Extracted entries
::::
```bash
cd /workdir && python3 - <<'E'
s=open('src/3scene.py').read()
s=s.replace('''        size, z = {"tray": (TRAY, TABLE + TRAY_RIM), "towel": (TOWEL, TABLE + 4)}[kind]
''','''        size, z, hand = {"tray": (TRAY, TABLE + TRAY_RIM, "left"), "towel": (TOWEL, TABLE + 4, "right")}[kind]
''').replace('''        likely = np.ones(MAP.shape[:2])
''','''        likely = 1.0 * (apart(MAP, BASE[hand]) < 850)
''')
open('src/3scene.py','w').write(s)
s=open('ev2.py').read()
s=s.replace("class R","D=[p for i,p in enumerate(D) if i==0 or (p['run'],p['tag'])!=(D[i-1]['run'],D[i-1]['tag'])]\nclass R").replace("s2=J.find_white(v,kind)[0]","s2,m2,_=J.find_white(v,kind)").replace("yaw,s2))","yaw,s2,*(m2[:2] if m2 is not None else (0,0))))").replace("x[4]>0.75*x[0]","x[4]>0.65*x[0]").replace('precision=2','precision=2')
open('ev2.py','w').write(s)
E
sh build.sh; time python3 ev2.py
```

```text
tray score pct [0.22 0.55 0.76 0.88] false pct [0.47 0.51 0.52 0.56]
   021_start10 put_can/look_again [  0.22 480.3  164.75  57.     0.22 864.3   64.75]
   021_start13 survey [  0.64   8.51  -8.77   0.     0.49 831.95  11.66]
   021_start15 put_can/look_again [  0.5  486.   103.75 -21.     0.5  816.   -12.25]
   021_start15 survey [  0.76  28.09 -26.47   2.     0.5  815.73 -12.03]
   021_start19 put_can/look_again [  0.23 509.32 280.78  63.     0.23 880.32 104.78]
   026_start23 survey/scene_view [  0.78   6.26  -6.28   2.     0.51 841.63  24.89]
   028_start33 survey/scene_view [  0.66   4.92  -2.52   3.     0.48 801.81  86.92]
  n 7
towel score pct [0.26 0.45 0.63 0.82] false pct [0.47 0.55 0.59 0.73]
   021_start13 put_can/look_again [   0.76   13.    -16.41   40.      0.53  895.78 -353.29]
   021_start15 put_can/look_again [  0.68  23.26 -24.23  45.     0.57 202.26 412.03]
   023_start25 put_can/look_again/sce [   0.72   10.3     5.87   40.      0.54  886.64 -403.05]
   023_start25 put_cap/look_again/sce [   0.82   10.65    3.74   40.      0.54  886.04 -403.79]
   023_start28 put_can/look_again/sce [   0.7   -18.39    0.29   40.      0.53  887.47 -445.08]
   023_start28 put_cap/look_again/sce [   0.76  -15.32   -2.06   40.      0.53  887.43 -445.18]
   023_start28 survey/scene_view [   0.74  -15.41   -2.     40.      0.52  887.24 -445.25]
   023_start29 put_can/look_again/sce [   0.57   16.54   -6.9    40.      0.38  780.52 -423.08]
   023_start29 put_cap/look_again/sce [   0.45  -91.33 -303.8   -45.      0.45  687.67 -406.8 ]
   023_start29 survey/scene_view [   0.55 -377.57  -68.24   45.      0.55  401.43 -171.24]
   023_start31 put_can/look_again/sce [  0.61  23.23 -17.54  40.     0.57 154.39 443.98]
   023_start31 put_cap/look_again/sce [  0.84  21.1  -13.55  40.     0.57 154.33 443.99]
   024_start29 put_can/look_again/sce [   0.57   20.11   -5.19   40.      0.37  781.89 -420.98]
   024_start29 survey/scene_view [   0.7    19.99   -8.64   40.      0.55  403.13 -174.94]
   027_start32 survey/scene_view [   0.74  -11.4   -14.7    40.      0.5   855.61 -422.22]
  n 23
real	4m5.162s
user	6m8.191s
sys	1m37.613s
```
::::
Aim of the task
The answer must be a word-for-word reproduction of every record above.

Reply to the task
```bash
cd /workdir && python3 - <<'E'
s=open('src/3scene.py').read()
s=s.replace('''        size, z = {"tray": (TRAY, TABLE + TRAY_RIM), "towel": (TOWEL, TABLE + 4)}[kind]
''','''        size, z, hand = {"tray": (TRAY, TABLE + TRAY_RIM, "left"), "towel": (TOWEL, TABLE + 4, "right")}[kind]
''').replace('''        likely = np.ones(MAP.shape[:2])
''','''        likely = 1.0 * (apart(MAP, BASE[hand]) < 850)
''')
open('src/3scene.py','w').write(s)
s=open('ev2.py').read()
s=s.replace("class R","D=[p for i,p in enumerate(D) if i==0 or (p['run'],p['tag'])!=(D[i-1]['run'],D[i-1]['tag'])]\nclass R").replace("s2=J.find_white(v,kind)[0]","s2,m2,_=J.find_white(v,kind)").replace("yaw,s2))","yaw,s2,*(m2[:2] if m2 is not None else (0,0))))").replace("x[4]>0.75*x[0]","x[4]>0.65*x[0]").replace('precision=2','precision=2')
open('ev2.py','w').write(s)
E
sh build.sh; time python3 ev2.py
```

```text
tray score pct [0.22 0.55 0.76 0.88] false pct [0.47 0.51 0.52 0.56]
   021_start10 put_can/look_again [  0.22 480.3  164.75  57.     0.22 864.3   64.75]
   021_start13 survey [  0.64   8.51  -8.77   0.     0.49 831.95  11.66]
   021_start15 put_can/look_again [  0.5  486.   103.75 -21.     0.5  816.   -12.25]
   021_start15 survey [  0.76  28.09 -26.47   2.     0.5  815.73 -12.03]
   021_start19 put_can/look_again [  0.23 509.32 280.78  63.     0.23 880.32 104.78]
   026_start23 survey/scene_view [  0.78   6.26  -6.28   2.     0.51 841.63  24.89]
   028_start33 survey/scene_view [  0.66   4.92  -2.52   3.     0.48 801.81  86.92]
  n 7
towel score pct [0.26 0.45 0.63 0.82] false pct [0.47 0.55 0.59 0.73]
   021_start13 put_can/look_again [   0.76   13.    -16.41   40.      0.53  895.78 -353.29]
   021_start15 put_can/look_again [  0.68  23.26 -24.23  45.     0.57 202.26 412.03]
   023_start25 put_can/look_again/sce [   0.72   10.3     5.87   40.      0.54  886.64 -403.05]
   023_start25 put_cap/look_again/sce [   0.82   10.65    3.74   40.      0.54  886.04 -403.79]
   023_start28 put_can/look_again/sce [   0.7   -18.39    0.29   40.      0.53  887.47 -445.08]
   023_start28 put_cap/look_again/sce [   0.76  -15.32   -2.06   40.      0.53  887.43 -445.18]
   023_start28 survey/scene_view [   0.74  -15.41   -2.     40.      0.52  887.24 -445.25]
   023_start29 put_can/look_again/sce [   0.57   16.54   -6.9    40.      0.38  780.52 -423.08]
   023_start29 put_cap/look_again/sce [   0.45  -91.33 -303.8   -45.      0.45  687.67 -406.8 ]
   023_start29 survey/scene_view [   0.55 -377.57  -68.24   45.      0.55  401.43 -171.24]
   023_start31 put_can/look_again/sce [  0.61  23.23 -17.54  40.     0.57 154.39 443.98]
   023_start31 put_cap/look_again/sce [  0.84  21.1  -13.55  40.     0.57 154.33 443.99]
   024_start29 put_can/look_again/sce [   0.57   20.11   -5.19   40.      0.37  781.89 -420.98]
   024_start29 survey/scene_view [   0.7    19.99   -8.64   40.      0.55  403.13 -174.94]
   027_start32 survey/scene_view [   0.74  -11.4   -14.7    40.      0.5   855.61 -422.22]
  n 23
real	4m5.162s
user	6m8.191s
sys	1m37.613s
```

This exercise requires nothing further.